Question

Given the function f(x) = 3|x - 2| + 6, for waht values of x is f(x) = 18?​

Answer 1

Answer:

x = 6, x =2

Step-by-step explanation:

To solve this problem, you need to plug in 18 where it says f(x)

For example: f(x) = 3 |x - 2| + 6

18 = 3|x - 2| + 6

Next, you need to get rid of the 6 in order to balance the equation which means to subtract 6 from both sides. For example : 18-6 = 3|x - 2| + 6 - 6

That leaves us with 12 = 3|x - 2|. You need to divide both sides by 3.

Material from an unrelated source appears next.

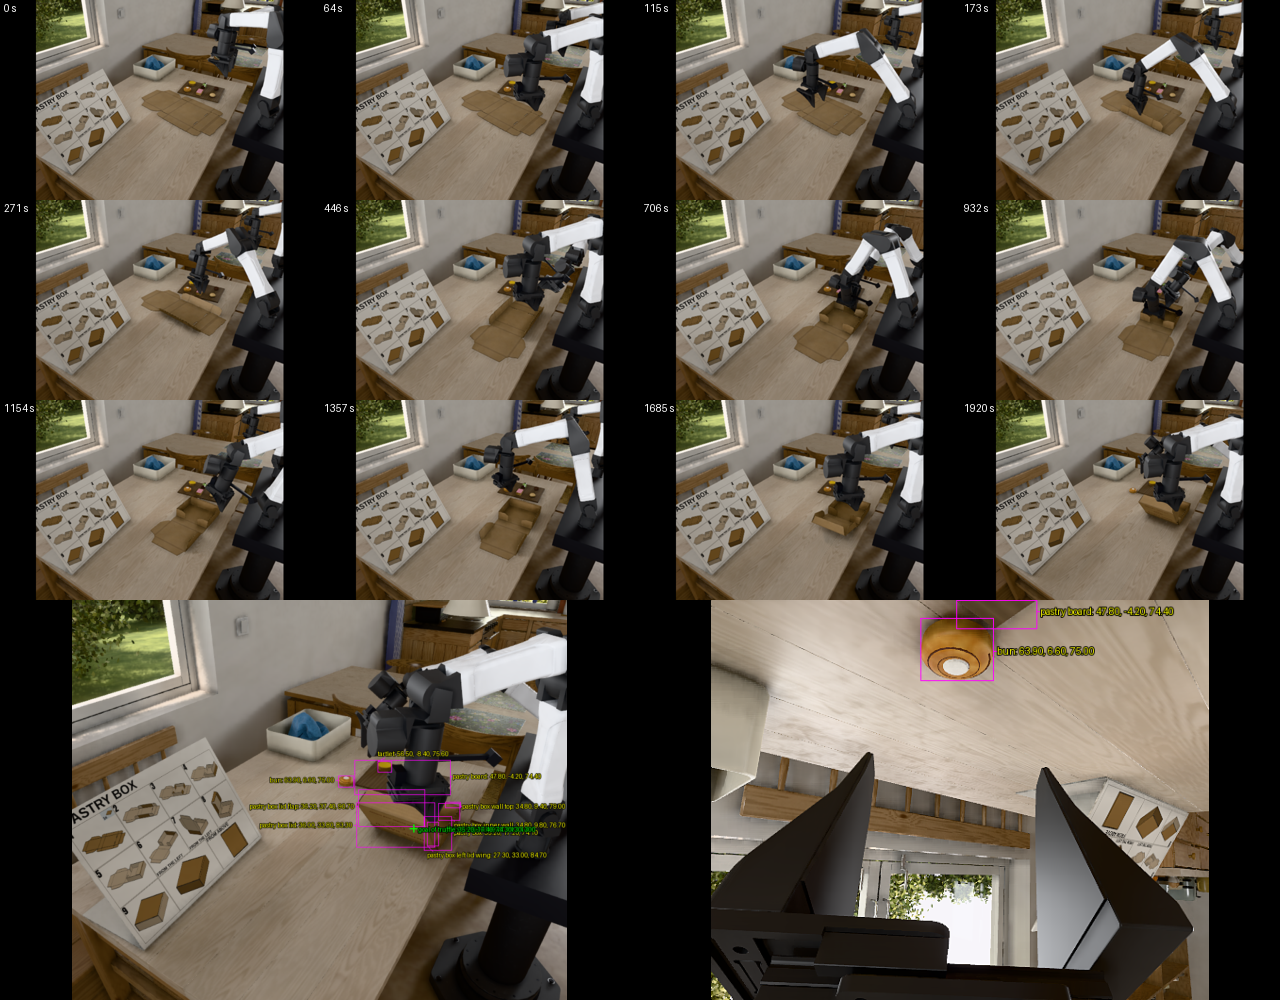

For example:  12÷3 = 3|x - 2| ÷ 3

Then, you get 4 = |x - 2|. In order to get rid of the absolute value signs, you need to make 2 equations out of it. On the first equation, the signs of the integers stay the same while the second equation, flip the signs. Keep the answer next to the equal sign, the same sign. For example:

4 = |x - 2|

1. 4 = x - 2 or x - 2 = 4

2. 4 = -x + 2 or -x + 2 = 4

number 1 answer: add 2 from both sides of the equation. For example:

x-2 + 2 = 4 + 2. Then get rid of the -2 + 2 of the equation. You are left with x = 6

Number 2 answer: To solve this equation for x, you need to subtract 2 from both sides of the equation. For example:  -x + 2-2 = 4-2. Then get rid of the 2-2 of the equation. You are left with -x = 2. The x variable can't be negative so you have to divide by -1 on both sides. The variable x equals to 1. For example: -x÷ -1 = 2÷-1. You are left with x = -2 as your answer. That's how you find your answer.